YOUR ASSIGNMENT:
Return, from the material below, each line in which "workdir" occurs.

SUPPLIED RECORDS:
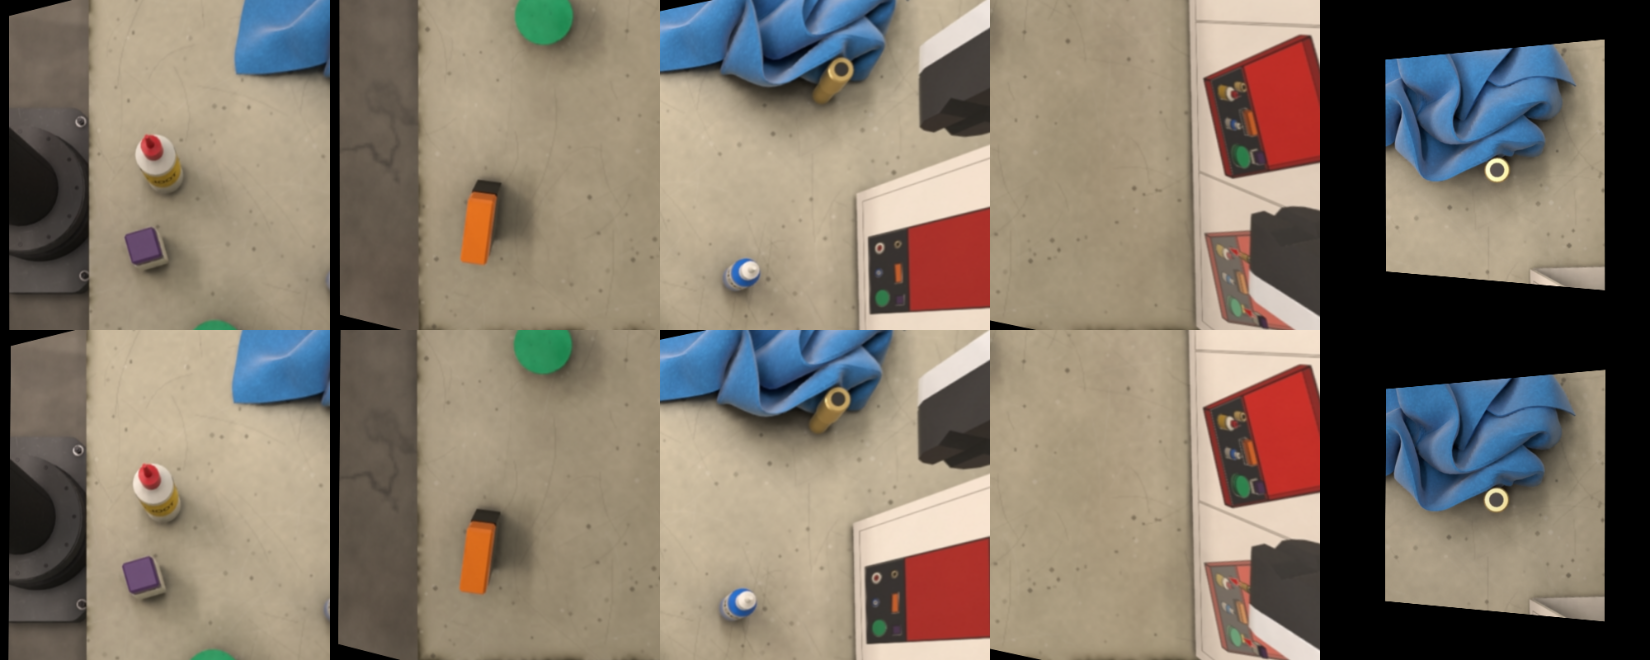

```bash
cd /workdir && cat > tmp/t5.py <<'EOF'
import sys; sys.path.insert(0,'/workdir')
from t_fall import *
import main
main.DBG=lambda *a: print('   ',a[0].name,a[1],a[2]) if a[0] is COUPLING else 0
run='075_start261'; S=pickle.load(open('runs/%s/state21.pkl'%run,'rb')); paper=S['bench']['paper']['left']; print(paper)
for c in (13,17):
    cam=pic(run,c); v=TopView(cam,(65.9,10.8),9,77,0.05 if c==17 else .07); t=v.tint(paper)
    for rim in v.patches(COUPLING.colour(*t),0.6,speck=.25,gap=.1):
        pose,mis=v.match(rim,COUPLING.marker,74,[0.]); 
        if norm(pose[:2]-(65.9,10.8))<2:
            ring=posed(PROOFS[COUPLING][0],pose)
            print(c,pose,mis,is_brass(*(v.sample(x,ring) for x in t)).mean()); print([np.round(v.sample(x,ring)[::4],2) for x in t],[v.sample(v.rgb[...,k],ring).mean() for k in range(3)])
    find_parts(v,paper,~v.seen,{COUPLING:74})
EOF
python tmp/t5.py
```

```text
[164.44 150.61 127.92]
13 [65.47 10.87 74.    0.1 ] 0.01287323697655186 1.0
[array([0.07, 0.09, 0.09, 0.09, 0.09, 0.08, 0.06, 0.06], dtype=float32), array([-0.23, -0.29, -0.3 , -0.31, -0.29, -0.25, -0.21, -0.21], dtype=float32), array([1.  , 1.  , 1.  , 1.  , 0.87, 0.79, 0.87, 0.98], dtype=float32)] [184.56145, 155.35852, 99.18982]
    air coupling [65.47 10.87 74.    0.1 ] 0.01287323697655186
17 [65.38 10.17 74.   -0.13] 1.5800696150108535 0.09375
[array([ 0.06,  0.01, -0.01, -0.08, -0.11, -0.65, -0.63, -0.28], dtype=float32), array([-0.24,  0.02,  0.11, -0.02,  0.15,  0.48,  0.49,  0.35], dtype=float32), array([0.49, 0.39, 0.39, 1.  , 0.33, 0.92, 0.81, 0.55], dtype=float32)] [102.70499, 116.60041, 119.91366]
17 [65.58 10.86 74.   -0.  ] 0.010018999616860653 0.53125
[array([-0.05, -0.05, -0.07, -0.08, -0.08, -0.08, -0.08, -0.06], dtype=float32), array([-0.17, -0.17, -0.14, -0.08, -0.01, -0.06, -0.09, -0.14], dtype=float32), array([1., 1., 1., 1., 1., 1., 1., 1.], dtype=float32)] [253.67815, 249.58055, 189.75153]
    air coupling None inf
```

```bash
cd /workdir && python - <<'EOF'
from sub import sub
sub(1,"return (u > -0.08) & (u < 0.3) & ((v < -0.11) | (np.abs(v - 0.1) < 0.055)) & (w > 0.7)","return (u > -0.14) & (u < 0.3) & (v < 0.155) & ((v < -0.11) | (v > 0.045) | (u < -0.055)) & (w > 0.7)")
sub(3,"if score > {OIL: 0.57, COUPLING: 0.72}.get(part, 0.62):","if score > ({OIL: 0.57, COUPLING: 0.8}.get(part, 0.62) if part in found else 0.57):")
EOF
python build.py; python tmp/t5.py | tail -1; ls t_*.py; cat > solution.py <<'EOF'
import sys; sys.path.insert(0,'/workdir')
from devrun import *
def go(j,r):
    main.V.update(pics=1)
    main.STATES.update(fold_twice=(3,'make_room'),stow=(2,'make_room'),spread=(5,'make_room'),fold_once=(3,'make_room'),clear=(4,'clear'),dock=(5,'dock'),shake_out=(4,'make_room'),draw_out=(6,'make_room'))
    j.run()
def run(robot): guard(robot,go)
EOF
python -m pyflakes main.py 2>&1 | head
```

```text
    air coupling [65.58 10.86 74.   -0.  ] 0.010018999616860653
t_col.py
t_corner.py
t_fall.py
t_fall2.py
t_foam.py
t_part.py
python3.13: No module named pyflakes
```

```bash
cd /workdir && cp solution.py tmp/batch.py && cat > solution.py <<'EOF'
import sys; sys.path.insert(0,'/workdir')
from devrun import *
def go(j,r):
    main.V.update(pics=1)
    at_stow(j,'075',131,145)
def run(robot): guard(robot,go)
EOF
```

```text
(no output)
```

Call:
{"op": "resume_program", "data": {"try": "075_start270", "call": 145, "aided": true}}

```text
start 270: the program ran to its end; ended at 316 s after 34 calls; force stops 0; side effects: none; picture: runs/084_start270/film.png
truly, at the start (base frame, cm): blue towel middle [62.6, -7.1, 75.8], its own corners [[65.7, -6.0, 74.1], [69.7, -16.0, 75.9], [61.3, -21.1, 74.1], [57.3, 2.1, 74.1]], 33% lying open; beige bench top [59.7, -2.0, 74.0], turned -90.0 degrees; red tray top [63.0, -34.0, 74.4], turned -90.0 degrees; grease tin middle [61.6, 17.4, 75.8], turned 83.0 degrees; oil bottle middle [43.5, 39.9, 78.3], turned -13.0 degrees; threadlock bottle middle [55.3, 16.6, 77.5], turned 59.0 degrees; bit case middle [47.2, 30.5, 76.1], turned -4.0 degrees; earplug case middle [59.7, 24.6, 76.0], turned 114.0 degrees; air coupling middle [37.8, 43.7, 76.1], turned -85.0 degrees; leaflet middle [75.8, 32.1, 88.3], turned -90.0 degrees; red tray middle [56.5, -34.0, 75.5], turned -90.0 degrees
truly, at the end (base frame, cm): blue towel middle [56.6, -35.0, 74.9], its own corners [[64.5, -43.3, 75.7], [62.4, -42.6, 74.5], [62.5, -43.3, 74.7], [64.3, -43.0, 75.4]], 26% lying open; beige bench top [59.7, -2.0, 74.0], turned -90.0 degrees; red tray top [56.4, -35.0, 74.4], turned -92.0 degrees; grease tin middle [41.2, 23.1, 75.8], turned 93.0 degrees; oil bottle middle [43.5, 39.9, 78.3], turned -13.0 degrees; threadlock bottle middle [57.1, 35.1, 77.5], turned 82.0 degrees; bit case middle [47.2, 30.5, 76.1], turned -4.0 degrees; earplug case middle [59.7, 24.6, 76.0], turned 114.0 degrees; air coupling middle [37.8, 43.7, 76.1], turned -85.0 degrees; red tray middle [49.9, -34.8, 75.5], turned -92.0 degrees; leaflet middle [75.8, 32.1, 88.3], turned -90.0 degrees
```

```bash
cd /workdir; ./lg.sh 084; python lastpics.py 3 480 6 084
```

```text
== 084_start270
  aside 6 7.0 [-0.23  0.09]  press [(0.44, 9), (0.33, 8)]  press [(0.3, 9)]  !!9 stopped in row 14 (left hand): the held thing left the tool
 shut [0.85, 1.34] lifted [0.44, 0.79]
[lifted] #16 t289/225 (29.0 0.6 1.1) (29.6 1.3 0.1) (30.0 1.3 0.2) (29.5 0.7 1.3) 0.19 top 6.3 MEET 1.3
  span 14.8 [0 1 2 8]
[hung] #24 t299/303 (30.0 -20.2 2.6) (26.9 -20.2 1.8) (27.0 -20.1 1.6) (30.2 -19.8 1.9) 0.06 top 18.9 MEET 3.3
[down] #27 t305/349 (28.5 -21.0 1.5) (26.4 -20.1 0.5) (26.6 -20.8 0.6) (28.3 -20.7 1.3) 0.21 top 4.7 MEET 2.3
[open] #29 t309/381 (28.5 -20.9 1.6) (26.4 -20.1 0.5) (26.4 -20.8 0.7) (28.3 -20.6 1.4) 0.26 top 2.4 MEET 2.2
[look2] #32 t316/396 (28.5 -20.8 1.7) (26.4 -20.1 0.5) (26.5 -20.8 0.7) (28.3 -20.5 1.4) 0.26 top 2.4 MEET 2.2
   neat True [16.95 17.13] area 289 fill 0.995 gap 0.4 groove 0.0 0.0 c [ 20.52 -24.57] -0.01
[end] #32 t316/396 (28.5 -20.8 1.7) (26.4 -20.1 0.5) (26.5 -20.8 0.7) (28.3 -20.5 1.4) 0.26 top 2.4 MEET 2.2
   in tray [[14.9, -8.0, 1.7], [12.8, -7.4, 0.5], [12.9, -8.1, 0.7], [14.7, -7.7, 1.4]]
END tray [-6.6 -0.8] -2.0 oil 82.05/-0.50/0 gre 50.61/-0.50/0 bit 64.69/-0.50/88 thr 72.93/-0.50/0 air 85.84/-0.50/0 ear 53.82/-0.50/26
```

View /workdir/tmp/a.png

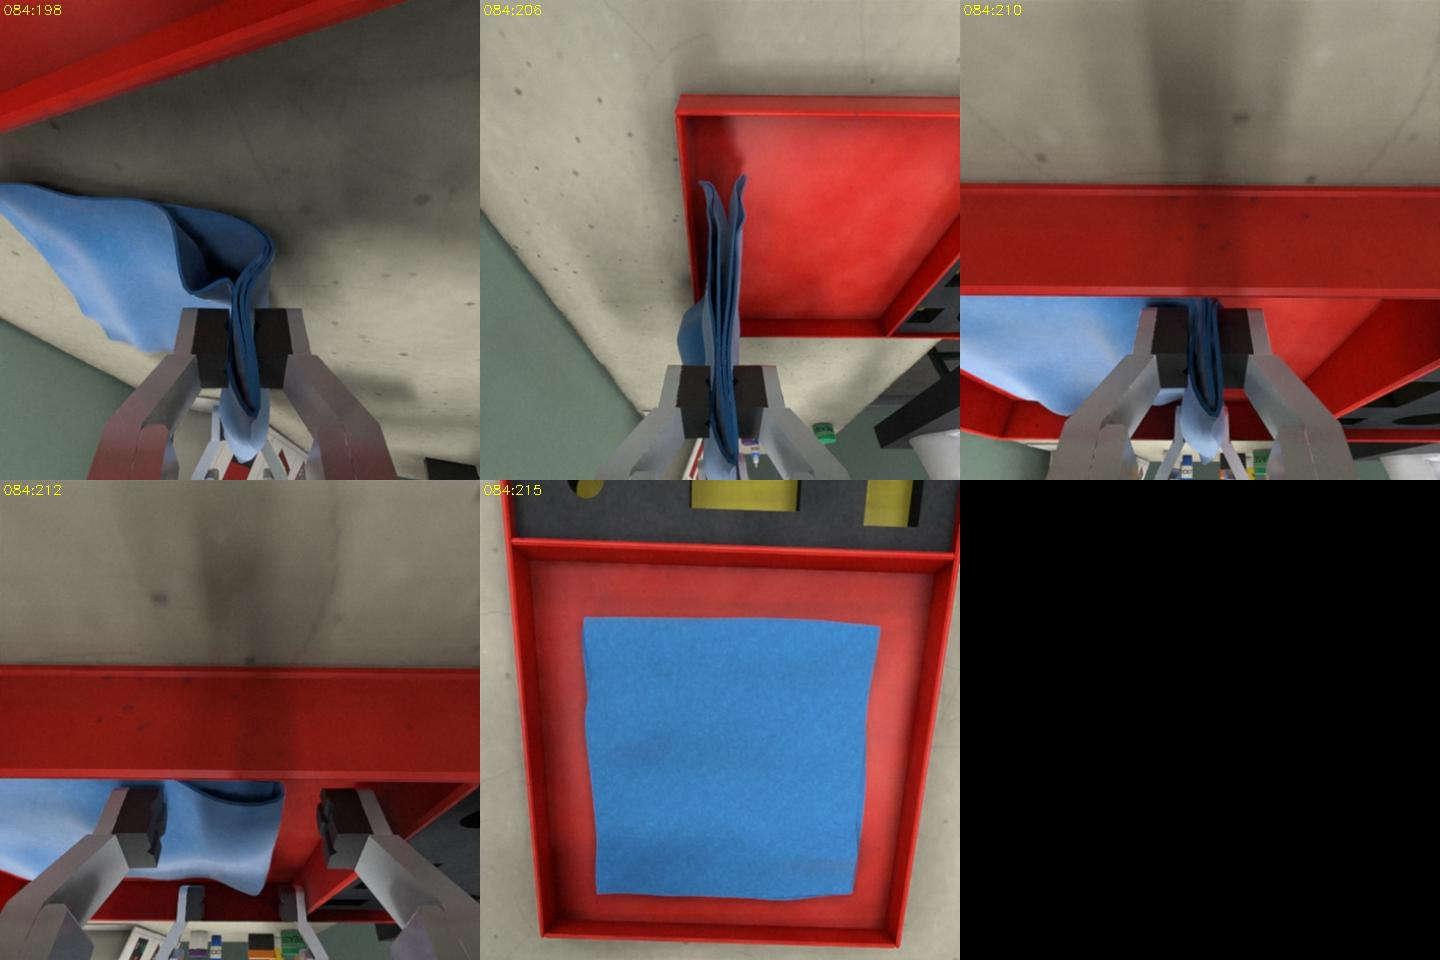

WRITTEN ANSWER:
cd /workdir && cat > tmp/t5.py <<'EOF'
import sys; sys.path.insert(0,'/workdir')
cd /workdir && python - <<'EOF'
import sys; sys.path.insert(0,'/workdir')
cd /workdir && cp solution.py tmp/batch.py && cat > solution.py <<'EOF'
import sys; sys.path.insert(0,'/workdir')
cd /workdir; ./lg.sh 084; python lastpics.py 3 480 6 084
View /workdir/tmp/a.png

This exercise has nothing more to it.